Unitalization internal to monoidal categories Let $C$ be a monoidal category, not assumed to be symmetric. Assume that the underlying category of $C$ is nice enough, for example cocomplete, perhaps even presentable. A semigroup object in $C$ is a pair $(X,\mu)$ consisting of an object $X \in C$ and a morphism $\mu : X \otimes X \to X$ satisfying the associativity law $\mu \circ (X \otimes \mu) = \mu \circ (\mu \otimes X)$. Does the forgetful functor from monoid objects in $C$ to semigroup objects in $C$ have a left adjoint? In other words, is there an unitalization internal to $C$?
The cases $C=\mathsf{Set}$ and $C=\mathrm{Mod}(R)$ are well-known. More generally, the answer is yes when $\otimes$ preserves coproducts in each variable. Then the unitalization of $(X,\mu)$ is $(1 \oplus X,\mu',\eta)$ with the obvious morphism $\mu' : (1 \oplus X) \otimes (1 \oplus X) = 1 \oplus X \oplus X \oplus X \otimes X \to 1 \oplus X$ and $\eta : 1 \to 1 \oplus X$.
Actually I am interested in the case that $C=(\mathrm{End}(D),\circ,\mathrm{id})$ for a (nice) category $D$, thus I would like to know if every semi-monad can be made into a monad. Here $\otimes$ preserves colimits in the left variable, but not in the right variable. Actually $D$ is even a presentable symmetric monoidal category and $\mathrm{End}(D)$ refers to enriched endofunctors, i.e.
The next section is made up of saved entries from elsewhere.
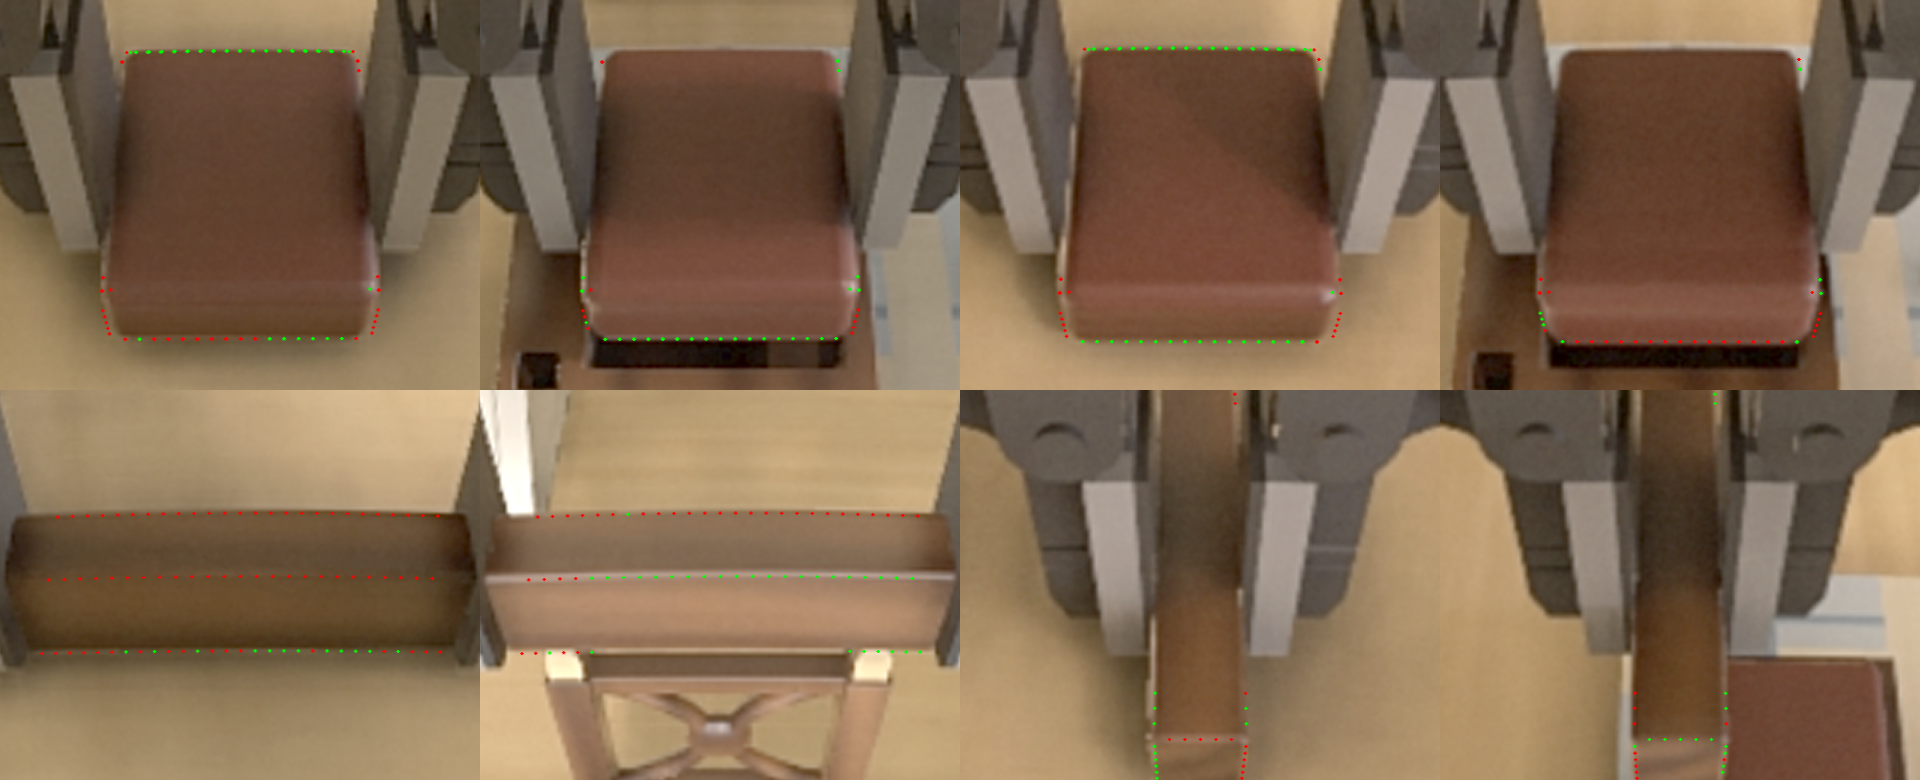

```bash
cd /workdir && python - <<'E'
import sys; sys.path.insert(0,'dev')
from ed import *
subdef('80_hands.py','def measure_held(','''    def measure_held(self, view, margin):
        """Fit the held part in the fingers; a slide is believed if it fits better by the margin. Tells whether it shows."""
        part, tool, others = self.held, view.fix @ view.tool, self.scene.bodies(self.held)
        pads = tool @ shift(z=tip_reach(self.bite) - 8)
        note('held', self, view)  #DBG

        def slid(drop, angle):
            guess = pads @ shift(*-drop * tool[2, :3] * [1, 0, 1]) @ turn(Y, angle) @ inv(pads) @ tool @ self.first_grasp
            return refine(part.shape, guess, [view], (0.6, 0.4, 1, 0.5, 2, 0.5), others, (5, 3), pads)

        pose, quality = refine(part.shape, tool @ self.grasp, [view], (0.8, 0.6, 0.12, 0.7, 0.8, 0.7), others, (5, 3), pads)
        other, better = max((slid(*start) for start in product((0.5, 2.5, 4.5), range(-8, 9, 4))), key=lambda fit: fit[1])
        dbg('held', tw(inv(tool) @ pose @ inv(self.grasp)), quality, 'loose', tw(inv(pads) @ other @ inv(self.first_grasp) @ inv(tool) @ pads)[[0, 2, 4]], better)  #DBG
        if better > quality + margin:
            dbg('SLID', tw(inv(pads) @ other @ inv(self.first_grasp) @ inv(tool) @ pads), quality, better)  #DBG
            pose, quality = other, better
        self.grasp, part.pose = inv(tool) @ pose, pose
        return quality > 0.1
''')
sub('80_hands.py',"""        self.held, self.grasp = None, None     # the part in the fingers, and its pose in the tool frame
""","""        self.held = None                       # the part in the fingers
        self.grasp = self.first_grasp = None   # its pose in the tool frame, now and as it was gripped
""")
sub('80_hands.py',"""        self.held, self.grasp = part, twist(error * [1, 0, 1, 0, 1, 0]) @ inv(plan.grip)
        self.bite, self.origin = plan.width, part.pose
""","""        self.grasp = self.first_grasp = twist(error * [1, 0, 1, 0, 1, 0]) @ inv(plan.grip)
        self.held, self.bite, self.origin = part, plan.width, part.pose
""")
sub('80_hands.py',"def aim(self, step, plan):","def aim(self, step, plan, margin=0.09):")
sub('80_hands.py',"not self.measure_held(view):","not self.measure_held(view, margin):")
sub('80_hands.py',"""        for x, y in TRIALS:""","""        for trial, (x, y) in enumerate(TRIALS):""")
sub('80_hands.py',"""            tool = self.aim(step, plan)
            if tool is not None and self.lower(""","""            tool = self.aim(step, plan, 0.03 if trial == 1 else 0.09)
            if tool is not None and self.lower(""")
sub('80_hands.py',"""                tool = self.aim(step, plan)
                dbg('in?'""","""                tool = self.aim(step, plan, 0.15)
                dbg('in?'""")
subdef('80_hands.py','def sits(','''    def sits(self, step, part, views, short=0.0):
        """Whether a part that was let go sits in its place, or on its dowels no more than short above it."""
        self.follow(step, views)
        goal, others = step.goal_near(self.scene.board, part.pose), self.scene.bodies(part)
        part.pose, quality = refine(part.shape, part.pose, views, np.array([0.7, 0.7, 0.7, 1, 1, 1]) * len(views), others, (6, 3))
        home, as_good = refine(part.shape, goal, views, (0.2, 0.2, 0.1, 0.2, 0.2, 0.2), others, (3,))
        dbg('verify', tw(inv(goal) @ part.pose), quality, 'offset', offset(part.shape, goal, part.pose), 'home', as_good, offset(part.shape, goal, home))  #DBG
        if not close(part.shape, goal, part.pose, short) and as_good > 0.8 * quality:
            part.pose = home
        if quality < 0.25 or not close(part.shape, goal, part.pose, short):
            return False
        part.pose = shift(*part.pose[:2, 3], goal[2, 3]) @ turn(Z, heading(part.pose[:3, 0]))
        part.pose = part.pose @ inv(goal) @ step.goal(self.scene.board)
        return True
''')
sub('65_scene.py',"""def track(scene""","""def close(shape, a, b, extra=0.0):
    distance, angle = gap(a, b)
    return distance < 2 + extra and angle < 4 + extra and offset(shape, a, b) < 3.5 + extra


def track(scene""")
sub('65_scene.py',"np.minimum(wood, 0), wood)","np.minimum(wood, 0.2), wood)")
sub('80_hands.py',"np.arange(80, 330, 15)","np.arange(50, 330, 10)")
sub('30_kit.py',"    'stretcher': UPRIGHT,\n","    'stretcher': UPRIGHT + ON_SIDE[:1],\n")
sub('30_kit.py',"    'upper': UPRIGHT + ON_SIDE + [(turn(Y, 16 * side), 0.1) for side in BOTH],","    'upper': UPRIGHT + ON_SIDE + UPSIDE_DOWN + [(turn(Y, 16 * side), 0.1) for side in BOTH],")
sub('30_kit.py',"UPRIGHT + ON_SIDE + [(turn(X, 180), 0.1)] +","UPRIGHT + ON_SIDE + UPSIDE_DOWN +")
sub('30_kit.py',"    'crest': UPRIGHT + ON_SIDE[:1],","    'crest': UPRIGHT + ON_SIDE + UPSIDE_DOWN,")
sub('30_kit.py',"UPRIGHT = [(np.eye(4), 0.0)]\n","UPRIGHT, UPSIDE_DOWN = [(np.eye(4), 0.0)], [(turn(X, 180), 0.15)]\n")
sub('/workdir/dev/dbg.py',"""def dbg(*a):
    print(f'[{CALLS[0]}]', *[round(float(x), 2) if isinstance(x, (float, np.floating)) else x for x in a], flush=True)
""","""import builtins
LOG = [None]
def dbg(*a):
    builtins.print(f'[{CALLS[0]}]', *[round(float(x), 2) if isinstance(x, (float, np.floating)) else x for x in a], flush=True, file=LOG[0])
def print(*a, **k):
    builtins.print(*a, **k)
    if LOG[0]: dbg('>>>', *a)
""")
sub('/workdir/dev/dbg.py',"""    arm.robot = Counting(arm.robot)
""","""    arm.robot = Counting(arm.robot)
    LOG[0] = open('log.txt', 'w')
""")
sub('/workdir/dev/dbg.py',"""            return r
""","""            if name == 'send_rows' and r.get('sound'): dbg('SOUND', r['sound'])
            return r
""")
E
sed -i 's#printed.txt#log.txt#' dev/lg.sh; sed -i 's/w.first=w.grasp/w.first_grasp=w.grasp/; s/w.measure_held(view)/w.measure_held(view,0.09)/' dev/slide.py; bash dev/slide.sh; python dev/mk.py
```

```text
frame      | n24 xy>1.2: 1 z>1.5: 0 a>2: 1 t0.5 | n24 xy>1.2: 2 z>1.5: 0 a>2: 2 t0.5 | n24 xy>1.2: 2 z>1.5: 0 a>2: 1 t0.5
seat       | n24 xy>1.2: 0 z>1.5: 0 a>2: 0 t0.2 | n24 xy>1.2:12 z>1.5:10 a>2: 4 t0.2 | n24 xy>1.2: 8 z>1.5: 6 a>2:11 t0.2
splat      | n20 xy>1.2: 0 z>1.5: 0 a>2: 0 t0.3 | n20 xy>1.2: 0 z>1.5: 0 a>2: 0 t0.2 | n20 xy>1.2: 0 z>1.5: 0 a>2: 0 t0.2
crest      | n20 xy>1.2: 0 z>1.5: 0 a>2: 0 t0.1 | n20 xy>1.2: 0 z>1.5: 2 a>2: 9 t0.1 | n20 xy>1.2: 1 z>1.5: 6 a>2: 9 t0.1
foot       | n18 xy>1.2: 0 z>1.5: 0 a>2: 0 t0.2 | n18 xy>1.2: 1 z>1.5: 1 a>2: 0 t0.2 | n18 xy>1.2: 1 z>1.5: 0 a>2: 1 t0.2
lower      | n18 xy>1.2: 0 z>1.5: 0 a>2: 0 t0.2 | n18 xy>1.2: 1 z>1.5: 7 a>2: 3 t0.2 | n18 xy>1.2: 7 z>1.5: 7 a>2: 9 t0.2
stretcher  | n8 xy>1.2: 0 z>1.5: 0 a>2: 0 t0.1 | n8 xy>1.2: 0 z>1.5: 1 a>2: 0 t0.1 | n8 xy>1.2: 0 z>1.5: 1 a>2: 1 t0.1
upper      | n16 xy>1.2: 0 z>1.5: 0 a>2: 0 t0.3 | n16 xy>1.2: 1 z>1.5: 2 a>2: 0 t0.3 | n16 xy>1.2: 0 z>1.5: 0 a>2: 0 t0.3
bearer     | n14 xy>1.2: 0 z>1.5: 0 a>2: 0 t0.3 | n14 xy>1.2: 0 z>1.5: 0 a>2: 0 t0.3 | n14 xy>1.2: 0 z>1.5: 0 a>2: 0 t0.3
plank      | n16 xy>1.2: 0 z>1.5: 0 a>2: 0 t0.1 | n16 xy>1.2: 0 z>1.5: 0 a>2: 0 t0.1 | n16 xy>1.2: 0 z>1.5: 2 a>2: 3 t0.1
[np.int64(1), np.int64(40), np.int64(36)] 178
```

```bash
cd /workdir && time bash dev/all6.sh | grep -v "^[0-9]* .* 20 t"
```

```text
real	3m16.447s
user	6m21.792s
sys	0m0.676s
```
I am interested in strong (semi) monads.
 A: If $C$ is locally presentable and $S$ is a semi-monad whose underlying functor is accessible, then there exists a unitalization of $S$. Here is a proof modeled after an idea discussed at the nLab at the page free monad.
Define an algebra of a semi-monad $S: C \to C$ in the expected way, as an object $X$ of $C$ equipped with a morphism (an "action") $SX \to X$ satisfying the usual associativity law for an action. Morphisms between algebras are also defined in the expected way, so that there is a full embedding $S$-$\mathrm{Alg}_\mathrm{smd} \hookrightarrow S \downarrow C$ into the comma category. (I use the subscripts "smd" and "mnd" to indicate algebras qua semi-monads and monads.)
The main thing to check is that the forgetful functor $S$-$\mathrm{Alg}_\mathrm{smd} \to C$ is monadic in the "evil" sense, so that there is an isomorphism $F$-$\mathrm{Alg}_\mathrm{mnd} \simeq S$-$\mathrm{Alg}_\mathrm{smd}$ in $Cat/C$ for some monad $F$. The claim is that then $F$ is the free monad on the semi-monad $S$. For in that case, given a monad $M$ on $C$ we have natural bijections between

*

*Semi-monad morphisms $S \to M$,


*$S$-algebra structures $S U_M \to U_M$ where $U_M:$ $M$-$\mathrm{Alg}_\mathrm{mnd} \to C$ is the forgetful functor,


*Morphisms $M$-$\mathrm{Alg}_\mathrm{mnd} \to S$-$\mathrm{Alg}_\mathrm{smd}$ in $Cat/C$,


*Morphisms $M$-$\mathrm{Alg}_\mathrm{mnd} \to F$-$\mathrm{Alg}_\mathrm{mnd}$ in $Cat/C$,


*$F$-algebra structures (qua algebras over a monad) $F U_M \to U_M$,


*Monad morphisms $F \to M$
so that $F$ is evidently the free monad on the semi-monad $S$.
So now we check monadicity, using the precise monadicity theorem. It is straightforward that the forgetful functor $U: S$-$\mathrm{Alg}_{\mathrm{smd}} \to C$ creates (not just reflects!) $U$-split coequalizers, so we just have to check that $U$ has a left adjoint. However, since the 2-category of locally presentable categories and accessible functors inherits lax limits from $Cat$, and since $S$-$\mathrm{Alg}_\mathrm{smd}$ is a lax limit in $Cat$ (for essentially the same reason that Eilenberg-Moore categories for monads are lax limits), we see that $U: S$-$\mathrm{Alg}_\mathrm{smd} \to C$ is an accessible functor between locally presentable categories. In this situation, existence of a left adjoint to $U$ is equivalent to preservation of limits by $U$. But limit-preservation is clear. So the conditions of the precise monadicity theorem are satisfied.